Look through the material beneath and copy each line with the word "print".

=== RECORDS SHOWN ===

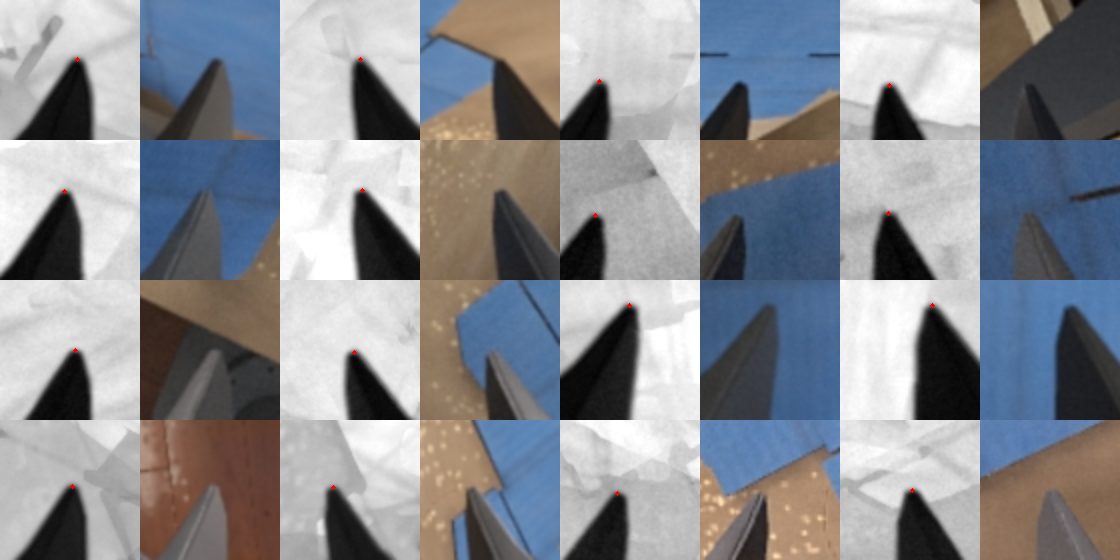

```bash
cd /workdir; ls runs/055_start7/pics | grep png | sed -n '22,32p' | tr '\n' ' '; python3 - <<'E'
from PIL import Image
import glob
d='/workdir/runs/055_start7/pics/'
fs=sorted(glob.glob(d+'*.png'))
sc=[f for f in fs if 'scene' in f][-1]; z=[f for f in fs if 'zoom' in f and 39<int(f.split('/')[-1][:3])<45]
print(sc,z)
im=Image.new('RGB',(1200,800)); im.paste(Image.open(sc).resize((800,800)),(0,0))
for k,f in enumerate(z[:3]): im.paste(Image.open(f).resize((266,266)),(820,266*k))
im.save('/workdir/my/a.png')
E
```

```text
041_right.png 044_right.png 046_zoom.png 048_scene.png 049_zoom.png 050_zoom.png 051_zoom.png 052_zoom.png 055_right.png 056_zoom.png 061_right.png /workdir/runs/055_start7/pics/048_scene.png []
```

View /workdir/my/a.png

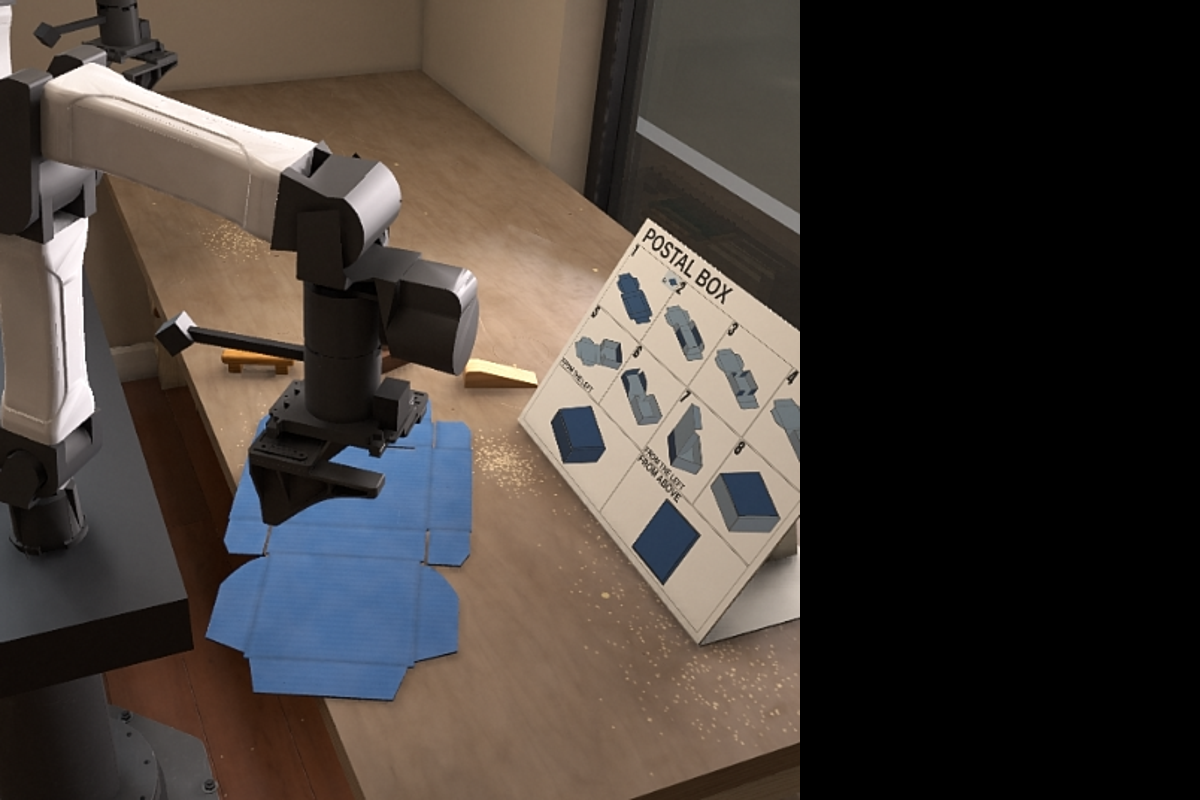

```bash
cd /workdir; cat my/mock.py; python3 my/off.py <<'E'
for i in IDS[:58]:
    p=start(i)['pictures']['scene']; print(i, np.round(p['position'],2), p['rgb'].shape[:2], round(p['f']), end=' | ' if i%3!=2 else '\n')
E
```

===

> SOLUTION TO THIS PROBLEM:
print(sc,z)
    p=start(i)['pictures']['scene']; print(i, np.round(p['position'],2), p['rgb'].shape[:2], round(p['f']), end=' | ' if i%3!=2 else '\n')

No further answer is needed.